Mari kita lihat tuduhan KPK dalam kasus ini, dimana Sofyan Basir diduga memfasilitasi pertemuan antara Eni Maulani Saragih dan Johannes Kotjo, untuk mempercepat proses kesepakatan proyek PLTU Riau-1.
Dakwaan ini bias, loetjoe dan bisa keliru.
Pertama, sejak awal reformasi PLN sendiri punya "hutang listrik" yang hanya bisa dilunasi dengan cara membangun power plant (pembangkit listrik) sebanyak mungkin.

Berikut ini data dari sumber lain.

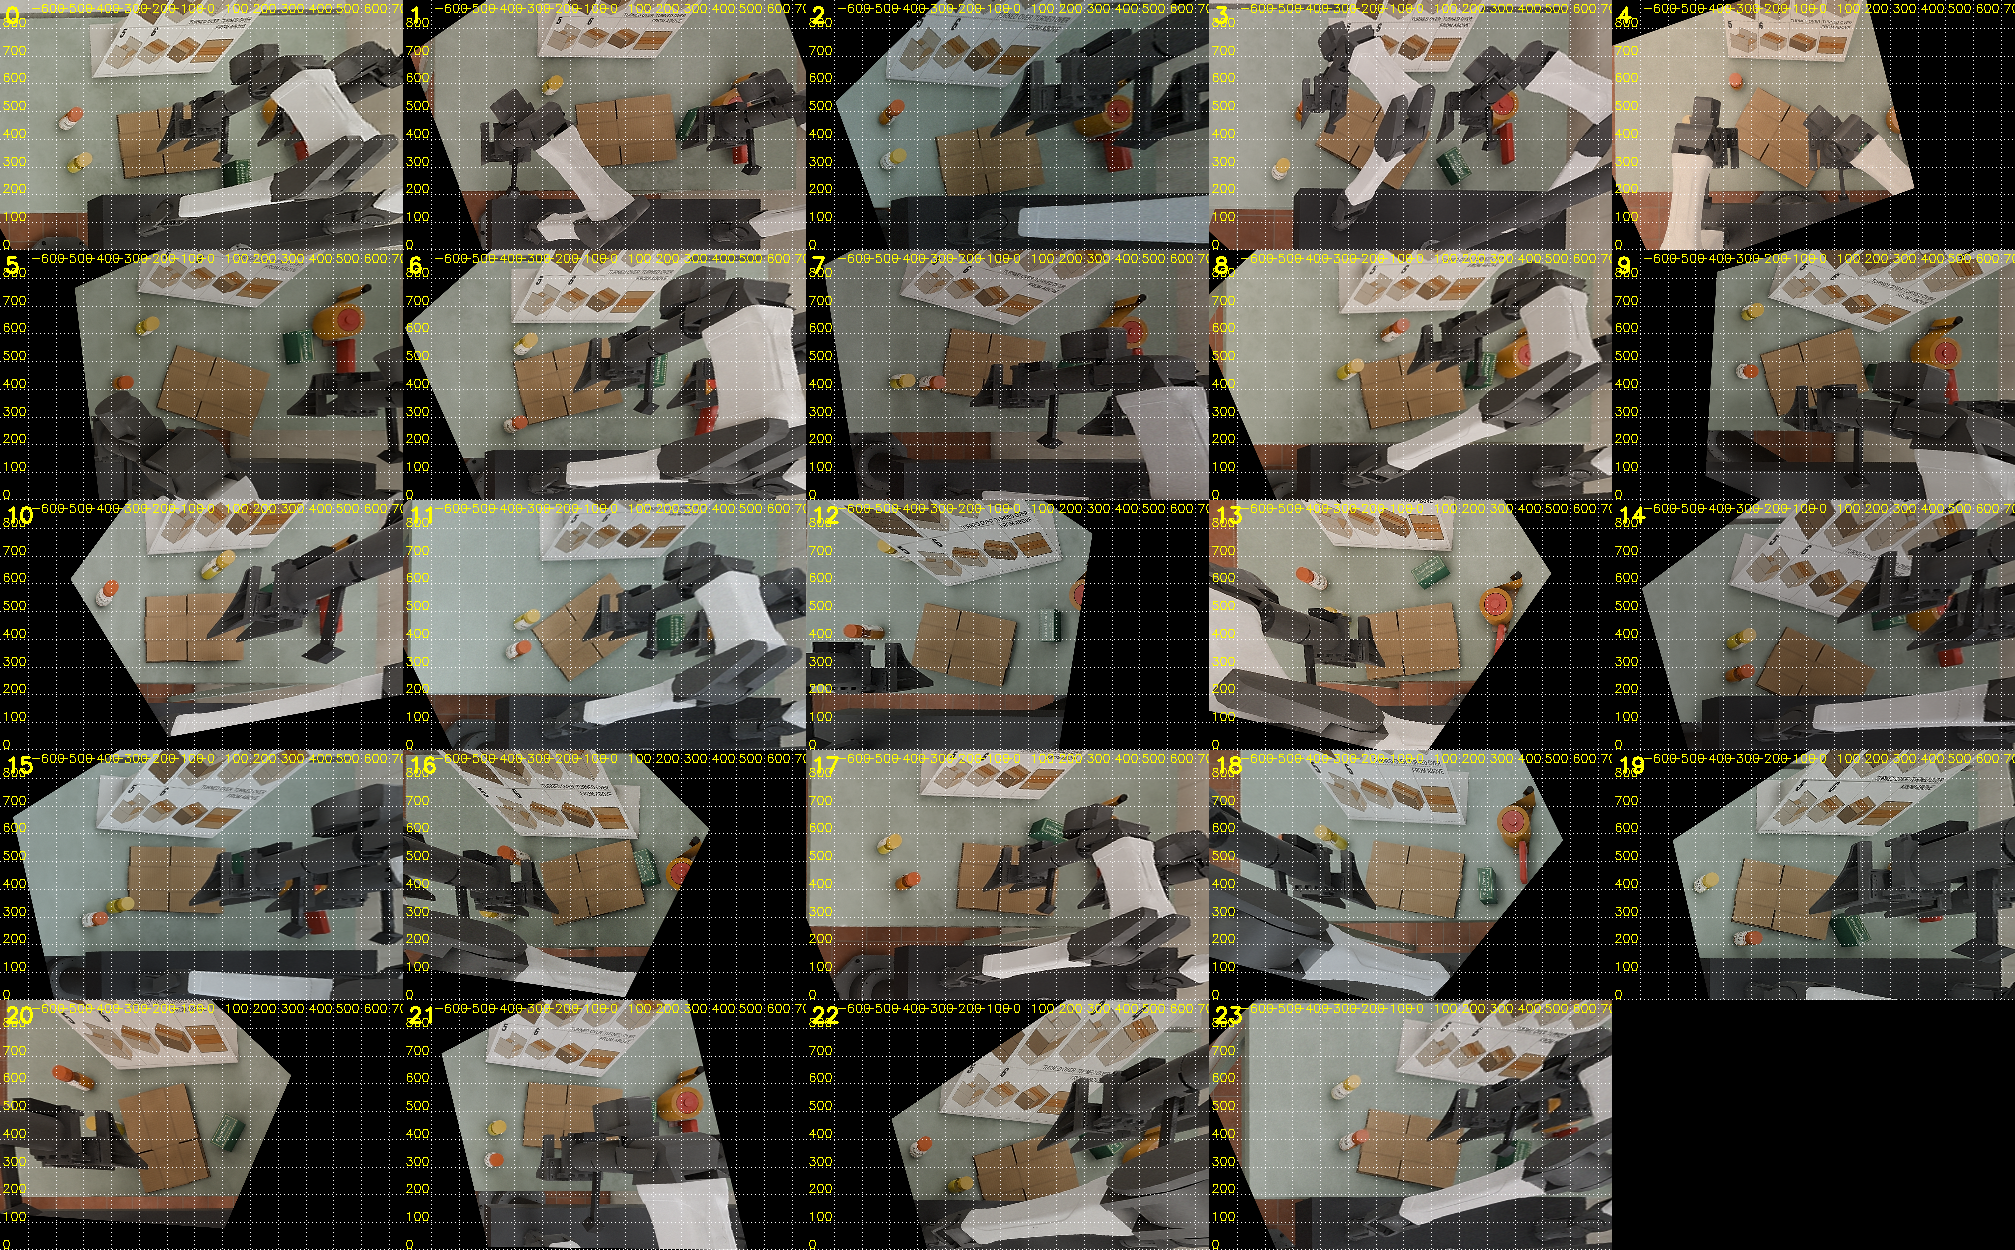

Dari banyak jenis pembangkitan yang tersedia, yang terbaik pada saat ini (kapasitasnya besar, investasi murah, dan biaya operasinya rendah) tentu saja model seperti PLTU Riau-1 ini (PLTU Mulut Tambang)
Namun akibat dari kasus ini, pelaksanaan proyek menjadi tersendat, sehingga PLN dan investor pun merugi. Bisa dipastikan juga investor pembangkitan listrik akan berpikir dua kali untuk melakukan investasi. Dan jangan lupa juga, pada hari-hari belakangan ini banyak sekali para insinyiur yang tidak mau dihunjuk menjadi Pemimpin Proyek tersebab takut di-kapekakan.
Kedua, Untuk mengejar pertumbuhan komsumsi listrik, PLN dituntut agar membangun pembangkit listrik sebanyak dan secepat mungkin. Jadi logikanya sangat aneh kalau Sofyan Basir dituduh membantu untuk mempercepat pembangunan proyek.
Tapi kalau seandainya Sofyan Basir berusaha "memperlambat" proyek agar bisa "nego-nego" (ini yang sering terjadi pada banyak proyek) sehingga dia dituntut, barulah terasa wajar.
Artinya, sekalipun Johannes Kotjo tidak menyuap Eni Maulani Saragih, Dirut PT PLN (siapapun orangnya) pasti akan berusaha mempercepat pembangunan proyek-proyek pembangkitan Listrik yang ada (supaya cepat beroperasi dan menghasilkan duit).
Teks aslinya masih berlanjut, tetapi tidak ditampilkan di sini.